Exploring Food Perception in Eating Disorders: A Proposal for a Quasi-Experimental, Cross-Sectional Study to Examine Taste Preference Changes or Enhanced Pleasure in Anorexia and Bulimia Nervosa

Exploring the Sensations of Taste in Anorexia and Bulimia Nervosa: A Plan for a Quasi-Experimental, Cross-Sectional Study to Understand Whether Food Preferences Shift Toward Dislike or Enhanced Enjoyment in Eating Disorders

A new study aims to shed light on the relationship between taste perception, hedonic valence (pleasure derived from taste), and eating disorders, particularly anorexia nervosa (AN) and bulimia nervosa (BN). The research, which has been approved by the Swiss ethics committee (CER-VD, n° 2016-02150) and the Ethics Review Panel of the University of Luxembourg, explores how altered sensory and affective responses to food influence food avoidance and binge-eating episodes.

Taste Perception and Hedonic Valence in AN and BN

Individuals with AN often show decreased somatosensory-gustatory responsiveness in brain regions such as the inferior parietal lobe, which processes sensory input from the tongue, lips, and teeth. This diminished taste and sensory processing correlates with food being rated as less pleasant, facilitating restrictive eating and fasting behaviors characteristic of AN.

In BN, while direct evidence from the study is limited, the disorder’s hallmark binge-eating episodes may be linked to impaired regulation of hedonic drives and reward mechanisms, making highly palatable foods more compelling despite attempts at control.

Food Avoidance

In AN, food avoidance is reinforced by both physiological and psychological factors: decreased pleasantness of food and heightened anxiety about eating. This leads to restriction and low body weight.

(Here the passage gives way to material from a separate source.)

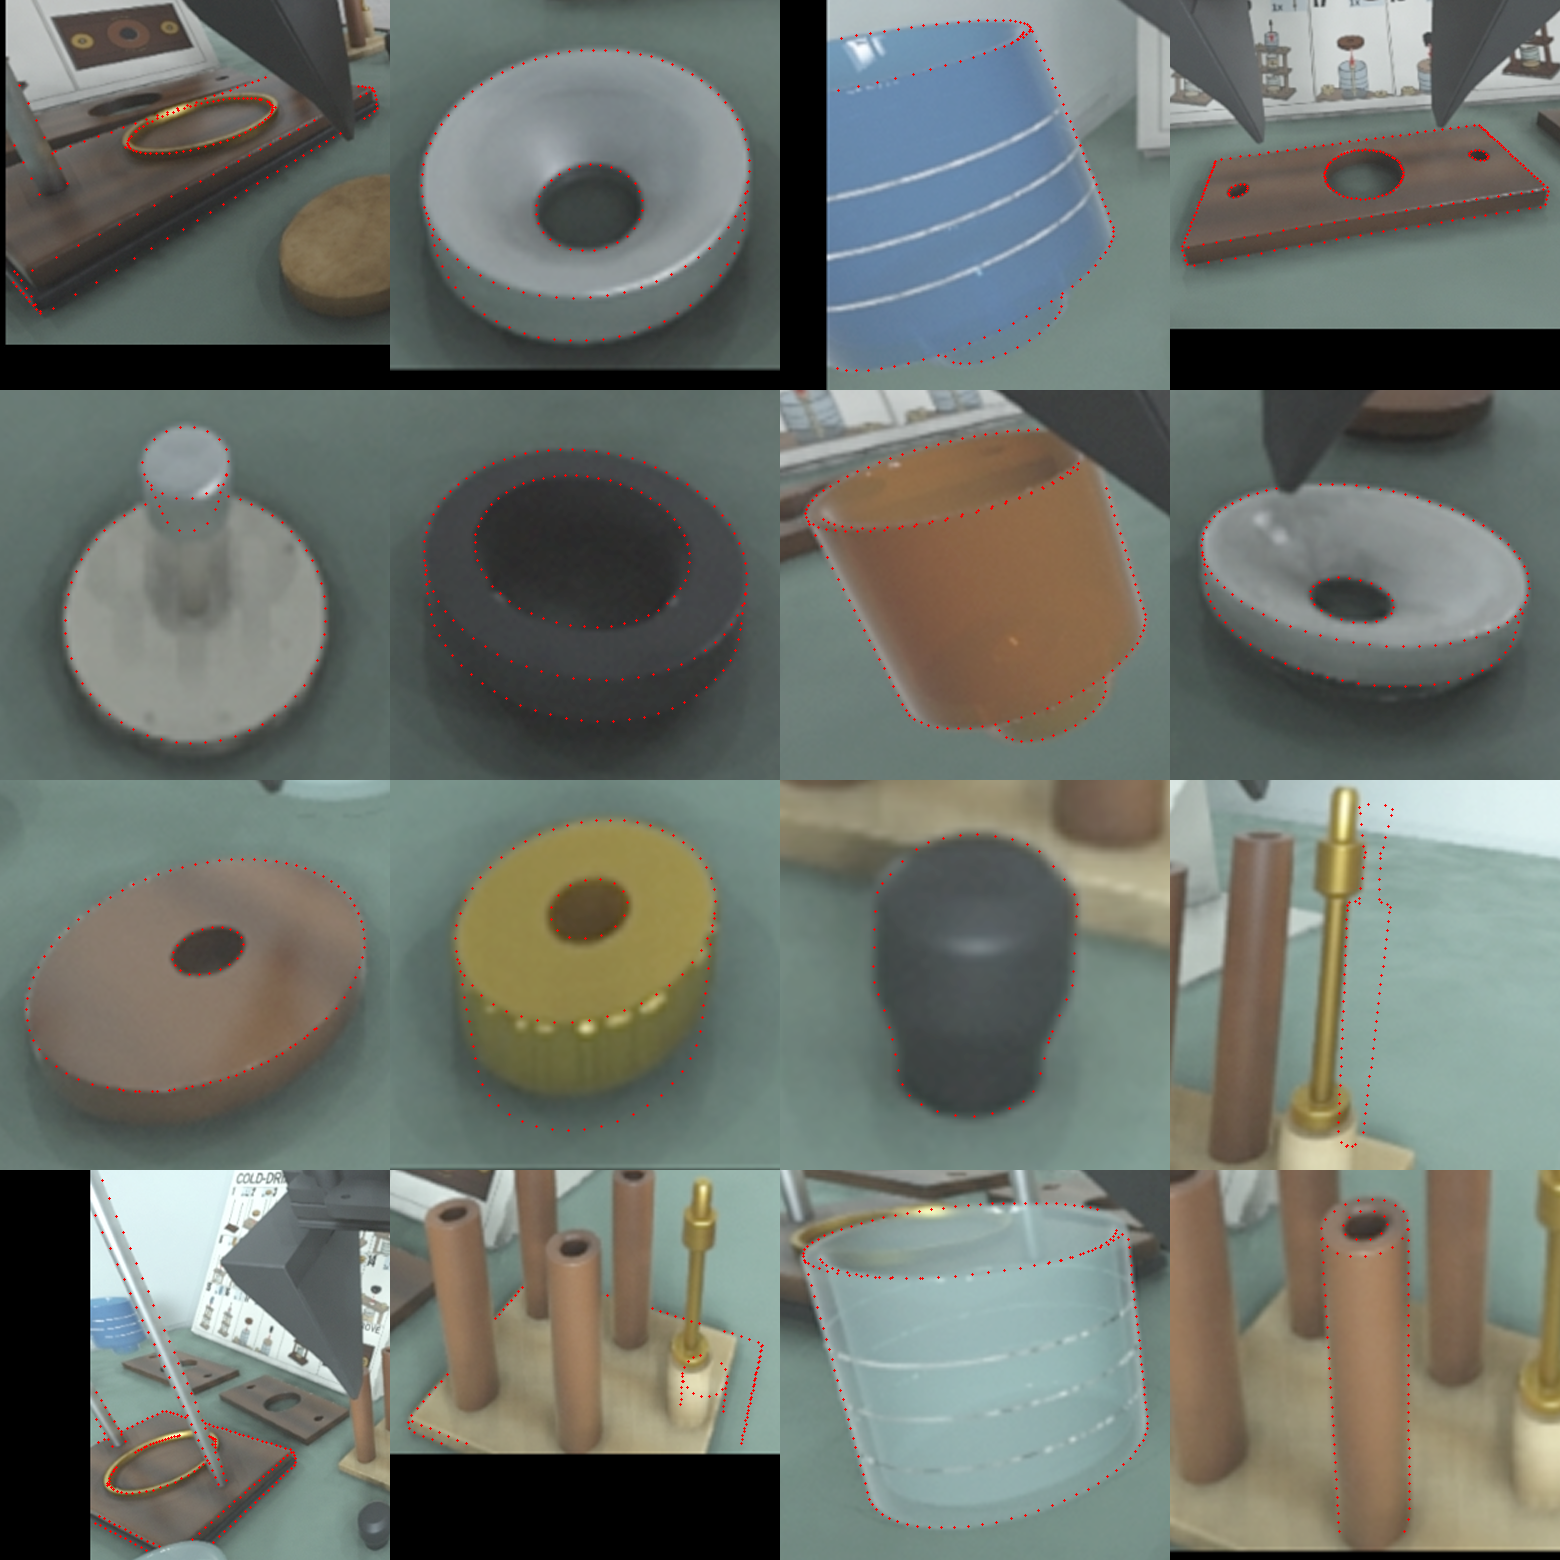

Avoidant/restrictive food intake disorder (ARFID), related but distinct from AN, involves food avoidance driven by sensory sensitivity (e.g., tastes, textures) or anxiety about eating, not body image fears.

Binge-Eating Episodes

BN involves cycles of binge eating often followed by compensatory behaviors (vomiting, laxative use) and is characterized by a loss of control over eating. Physical and gastrointestinal symptoms such as delayed fullness, nausea, heartburn, and constipation linked to disordered eating can contribute to distress around meals and may perpetuate binge behaviors as a maladaptive coping strategy.

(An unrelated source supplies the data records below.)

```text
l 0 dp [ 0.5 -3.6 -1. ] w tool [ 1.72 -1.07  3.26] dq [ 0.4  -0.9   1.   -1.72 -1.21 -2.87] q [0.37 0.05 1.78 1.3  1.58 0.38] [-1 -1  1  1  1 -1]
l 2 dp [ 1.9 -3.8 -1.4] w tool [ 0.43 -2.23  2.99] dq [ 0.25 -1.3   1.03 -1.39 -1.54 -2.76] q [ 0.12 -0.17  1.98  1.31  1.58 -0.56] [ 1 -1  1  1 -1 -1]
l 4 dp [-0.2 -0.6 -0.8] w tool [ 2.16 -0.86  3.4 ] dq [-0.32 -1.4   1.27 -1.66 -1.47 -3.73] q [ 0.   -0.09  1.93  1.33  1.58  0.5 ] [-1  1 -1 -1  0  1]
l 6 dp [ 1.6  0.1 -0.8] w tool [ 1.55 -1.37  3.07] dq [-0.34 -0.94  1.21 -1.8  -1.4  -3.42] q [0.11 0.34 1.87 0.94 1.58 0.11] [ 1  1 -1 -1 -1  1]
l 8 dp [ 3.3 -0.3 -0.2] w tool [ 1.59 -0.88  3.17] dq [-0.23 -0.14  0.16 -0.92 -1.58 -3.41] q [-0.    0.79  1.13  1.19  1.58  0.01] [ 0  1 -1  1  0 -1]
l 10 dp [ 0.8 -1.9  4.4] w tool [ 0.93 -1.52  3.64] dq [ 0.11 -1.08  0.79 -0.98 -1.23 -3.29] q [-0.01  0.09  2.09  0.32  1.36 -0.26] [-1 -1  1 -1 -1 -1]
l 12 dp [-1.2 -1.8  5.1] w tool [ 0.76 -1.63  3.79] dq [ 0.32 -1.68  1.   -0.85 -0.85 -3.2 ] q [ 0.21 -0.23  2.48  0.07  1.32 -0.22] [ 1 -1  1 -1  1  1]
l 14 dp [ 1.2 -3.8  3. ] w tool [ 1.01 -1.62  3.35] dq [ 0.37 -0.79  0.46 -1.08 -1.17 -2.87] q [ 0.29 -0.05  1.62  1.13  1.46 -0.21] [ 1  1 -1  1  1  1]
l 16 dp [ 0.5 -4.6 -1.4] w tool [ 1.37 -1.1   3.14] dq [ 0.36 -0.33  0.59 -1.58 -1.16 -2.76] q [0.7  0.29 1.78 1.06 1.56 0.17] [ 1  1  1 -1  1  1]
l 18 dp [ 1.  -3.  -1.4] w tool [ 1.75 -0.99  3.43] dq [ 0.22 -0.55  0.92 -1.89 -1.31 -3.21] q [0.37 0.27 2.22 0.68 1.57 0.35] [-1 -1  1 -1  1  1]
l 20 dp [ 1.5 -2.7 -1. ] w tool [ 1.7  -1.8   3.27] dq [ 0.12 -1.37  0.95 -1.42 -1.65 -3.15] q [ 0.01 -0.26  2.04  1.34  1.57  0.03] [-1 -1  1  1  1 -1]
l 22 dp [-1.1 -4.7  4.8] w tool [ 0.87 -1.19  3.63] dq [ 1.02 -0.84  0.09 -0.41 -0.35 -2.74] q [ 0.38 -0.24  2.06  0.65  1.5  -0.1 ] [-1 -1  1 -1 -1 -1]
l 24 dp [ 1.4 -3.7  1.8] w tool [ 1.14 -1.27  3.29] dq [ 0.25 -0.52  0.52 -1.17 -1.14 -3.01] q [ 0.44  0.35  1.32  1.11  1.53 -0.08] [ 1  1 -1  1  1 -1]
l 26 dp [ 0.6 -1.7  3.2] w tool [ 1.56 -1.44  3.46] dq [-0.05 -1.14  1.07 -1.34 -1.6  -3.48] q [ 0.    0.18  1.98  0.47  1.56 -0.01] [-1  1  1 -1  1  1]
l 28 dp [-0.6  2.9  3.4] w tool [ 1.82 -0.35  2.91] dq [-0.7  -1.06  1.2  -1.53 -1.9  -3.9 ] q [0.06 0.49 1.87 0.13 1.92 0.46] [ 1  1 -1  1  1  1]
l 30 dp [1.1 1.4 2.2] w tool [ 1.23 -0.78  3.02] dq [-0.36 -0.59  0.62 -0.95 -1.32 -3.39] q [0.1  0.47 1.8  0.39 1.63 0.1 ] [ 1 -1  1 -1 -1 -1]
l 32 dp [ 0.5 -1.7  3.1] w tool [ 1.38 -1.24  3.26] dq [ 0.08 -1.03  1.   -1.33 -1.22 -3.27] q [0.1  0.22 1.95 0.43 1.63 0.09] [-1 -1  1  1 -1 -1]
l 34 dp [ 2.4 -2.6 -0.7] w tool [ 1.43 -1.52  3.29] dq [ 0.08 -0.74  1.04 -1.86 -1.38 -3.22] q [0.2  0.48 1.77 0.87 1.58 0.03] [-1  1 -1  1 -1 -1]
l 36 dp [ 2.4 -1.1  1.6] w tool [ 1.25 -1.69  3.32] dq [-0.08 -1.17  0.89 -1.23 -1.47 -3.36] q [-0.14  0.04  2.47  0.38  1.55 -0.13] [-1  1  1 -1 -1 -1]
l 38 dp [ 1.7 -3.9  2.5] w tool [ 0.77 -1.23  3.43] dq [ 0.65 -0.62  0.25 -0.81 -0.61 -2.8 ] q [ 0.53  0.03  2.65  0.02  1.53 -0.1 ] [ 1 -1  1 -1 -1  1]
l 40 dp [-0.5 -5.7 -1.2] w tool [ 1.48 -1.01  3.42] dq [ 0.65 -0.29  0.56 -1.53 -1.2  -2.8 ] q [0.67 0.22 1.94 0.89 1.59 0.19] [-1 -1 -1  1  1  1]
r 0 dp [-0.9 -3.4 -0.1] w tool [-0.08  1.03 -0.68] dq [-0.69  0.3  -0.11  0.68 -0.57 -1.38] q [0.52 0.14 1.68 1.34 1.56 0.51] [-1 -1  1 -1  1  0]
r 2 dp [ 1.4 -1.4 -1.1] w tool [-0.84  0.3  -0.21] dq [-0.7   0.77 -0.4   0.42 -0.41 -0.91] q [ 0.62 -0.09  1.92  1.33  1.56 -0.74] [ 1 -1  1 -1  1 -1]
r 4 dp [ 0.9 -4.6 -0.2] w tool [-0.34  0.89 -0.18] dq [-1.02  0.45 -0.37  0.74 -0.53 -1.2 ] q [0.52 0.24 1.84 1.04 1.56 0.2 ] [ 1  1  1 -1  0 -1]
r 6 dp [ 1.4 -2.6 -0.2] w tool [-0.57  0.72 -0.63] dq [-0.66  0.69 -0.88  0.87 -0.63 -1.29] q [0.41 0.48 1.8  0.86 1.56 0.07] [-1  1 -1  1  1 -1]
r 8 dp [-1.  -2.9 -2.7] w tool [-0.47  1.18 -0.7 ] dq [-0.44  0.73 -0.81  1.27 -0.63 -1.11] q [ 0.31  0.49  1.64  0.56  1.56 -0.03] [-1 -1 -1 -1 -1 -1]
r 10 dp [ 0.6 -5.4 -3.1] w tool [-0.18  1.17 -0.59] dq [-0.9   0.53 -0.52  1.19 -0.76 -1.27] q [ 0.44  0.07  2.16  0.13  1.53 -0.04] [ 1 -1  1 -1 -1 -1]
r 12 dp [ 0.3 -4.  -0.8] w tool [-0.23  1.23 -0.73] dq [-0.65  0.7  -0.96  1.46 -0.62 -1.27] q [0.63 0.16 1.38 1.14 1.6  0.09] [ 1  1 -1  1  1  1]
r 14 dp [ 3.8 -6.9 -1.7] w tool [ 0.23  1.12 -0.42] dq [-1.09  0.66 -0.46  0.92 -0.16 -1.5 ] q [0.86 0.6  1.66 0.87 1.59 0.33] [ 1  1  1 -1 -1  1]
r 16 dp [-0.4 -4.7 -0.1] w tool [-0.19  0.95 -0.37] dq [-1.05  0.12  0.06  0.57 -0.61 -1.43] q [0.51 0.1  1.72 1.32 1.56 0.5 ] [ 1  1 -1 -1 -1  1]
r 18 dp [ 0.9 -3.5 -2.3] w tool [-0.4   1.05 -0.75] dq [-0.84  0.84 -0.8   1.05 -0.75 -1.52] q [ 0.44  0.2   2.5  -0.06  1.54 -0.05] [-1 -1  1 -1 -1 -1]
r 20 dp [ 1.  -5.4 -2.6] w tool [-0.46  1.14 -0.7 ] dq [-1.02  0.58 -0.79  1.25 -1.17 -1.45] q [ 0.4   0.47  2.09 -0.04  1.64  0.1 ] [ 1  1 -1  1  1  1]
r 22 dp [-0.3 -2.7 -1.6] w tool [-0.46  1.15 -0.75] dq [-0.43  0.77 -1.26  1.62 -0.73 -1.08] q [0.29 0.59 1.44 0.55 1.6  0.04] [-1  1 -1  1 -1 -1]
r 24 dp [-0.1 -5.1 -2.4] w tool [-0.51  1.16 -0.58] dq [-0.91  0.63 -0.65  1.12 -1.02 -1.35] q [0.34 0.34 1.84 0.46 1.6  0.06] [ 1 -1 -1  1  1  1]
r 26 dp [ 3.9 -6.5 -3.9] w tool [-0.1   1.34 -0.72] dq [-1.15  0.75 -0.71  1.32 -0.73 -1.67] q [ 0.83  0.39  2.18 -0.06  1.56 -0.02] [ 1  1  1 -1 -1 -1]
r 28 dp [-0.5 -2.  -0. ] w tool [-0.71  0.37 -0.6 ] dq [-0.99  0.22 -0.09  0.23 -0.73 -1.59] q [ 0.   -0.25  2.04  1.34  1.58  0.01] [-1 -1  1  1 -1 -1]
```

The dysregulation of normal hunger and fullness cues in ED recovery highlights the complex interaction between physiological signals and hedonic responses influencing binge episodes.

The Study

The study will be conducted in two parts:

  1. Study 1 will present four mixtures of sweet-fat stimuli in a sensory two-alternative forced-choice test. The responses of currently-ill AN and BN patients will be compared to those who have recovered from AN and BN, as well as to those of healthy normal-weight and underweight individuals without any eating disorder pathology.
  2. Study 2 will carry out a full-scale taste reactivity test, including psychophysiological and behavioral measures. The role of cognitions influencing these mechanisms will be examined in the study.

If taste response profiles are differentially linked to ED types, future studies may investigate taste responsiveness as a useful diagnostic measure in the prevention, assessment, and treatment of eating disorders. The study will not require trial registration.

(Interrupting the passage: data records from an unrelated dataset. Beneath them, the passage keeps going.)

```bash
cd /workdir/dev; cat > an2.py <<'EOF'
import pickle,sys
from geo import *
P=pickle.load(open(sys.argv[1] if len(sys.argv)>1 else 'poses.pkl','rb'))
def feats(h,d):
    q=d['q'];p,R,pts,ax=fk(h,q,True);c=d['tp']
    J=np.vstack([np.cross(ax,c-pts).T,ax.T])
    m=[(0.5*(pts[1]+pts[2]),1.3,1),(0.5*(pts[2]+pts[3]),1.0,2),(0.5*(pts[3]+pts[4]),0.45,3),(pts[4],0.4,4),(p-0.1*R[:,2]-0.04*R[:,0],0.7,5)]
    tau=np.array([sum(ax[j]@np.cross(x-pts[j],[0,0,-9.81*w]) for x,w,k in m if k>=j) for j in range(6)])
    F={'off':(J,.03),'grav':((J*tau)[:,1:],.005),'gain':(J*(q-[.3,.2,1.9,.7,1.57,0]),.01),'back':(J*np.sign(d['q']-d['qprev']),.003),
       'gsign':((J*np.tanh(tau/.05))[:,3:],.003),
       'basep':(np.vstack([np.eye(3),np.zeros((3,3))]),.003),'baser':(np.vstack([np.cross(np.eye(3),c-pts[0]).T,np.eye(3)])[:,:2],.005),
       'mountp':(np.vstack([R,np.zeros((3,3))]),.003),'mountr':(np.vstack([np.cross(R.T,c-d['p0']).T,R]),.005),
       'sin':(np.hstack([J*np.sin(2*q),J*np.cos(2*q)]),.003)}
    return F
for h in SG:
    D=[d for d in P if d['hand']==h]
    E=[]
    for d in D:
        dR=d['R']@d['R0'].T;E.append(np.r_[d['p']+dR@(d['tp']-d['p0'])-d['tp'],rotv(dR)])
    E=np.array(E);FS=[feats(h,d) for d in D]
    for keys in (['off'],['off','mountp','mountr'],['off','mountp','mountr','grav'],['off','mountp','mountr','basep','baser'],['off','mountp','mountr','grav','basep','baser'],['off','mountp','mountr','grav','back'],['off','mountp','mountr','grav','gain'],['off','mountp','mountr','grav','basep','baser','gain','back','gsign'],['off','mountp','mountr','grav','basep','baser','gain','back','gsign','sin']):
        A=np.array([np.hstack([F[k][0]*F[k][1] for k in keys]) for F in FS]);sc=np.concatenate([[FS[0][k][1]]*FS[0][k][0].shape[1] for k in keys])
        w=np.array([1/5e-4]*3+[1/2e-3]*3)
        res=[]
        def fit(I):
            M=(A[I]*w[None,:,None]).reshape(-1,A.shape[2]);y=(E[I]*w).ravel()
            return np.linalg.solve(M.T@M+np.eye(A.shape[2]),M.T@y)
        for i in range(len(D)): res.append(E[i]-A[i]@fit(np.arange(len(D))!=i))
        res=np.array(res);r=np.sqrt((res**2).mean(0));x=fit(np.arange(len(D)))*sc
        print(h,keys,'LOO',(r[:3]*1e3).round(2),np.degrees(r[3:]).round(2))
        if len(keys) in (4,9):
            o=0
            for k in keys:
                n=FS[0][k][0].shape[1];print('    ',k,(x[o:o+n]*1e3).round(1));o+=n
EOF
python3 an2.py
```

  1. The study, focused on health-and-wellness and mental-health, aims to utilize eye tracking during Study 1 to examine differences in taste perception between individuals with eating disorders, such as AN and BN, and healthy individuals, potentially paving the way for using taste responsiveness as a diagnostic tool for eating disorders.
  2. In addition to eye tracking, Study 2 of the research will delve into the realm of science, employing a full-scale taste reactivity test to investigate the impact of cognitions on hedonic valence and behavioral responses in individuals with eating disorders, offering insights into the complex interaction between taste, mental health, and health-and-wellness.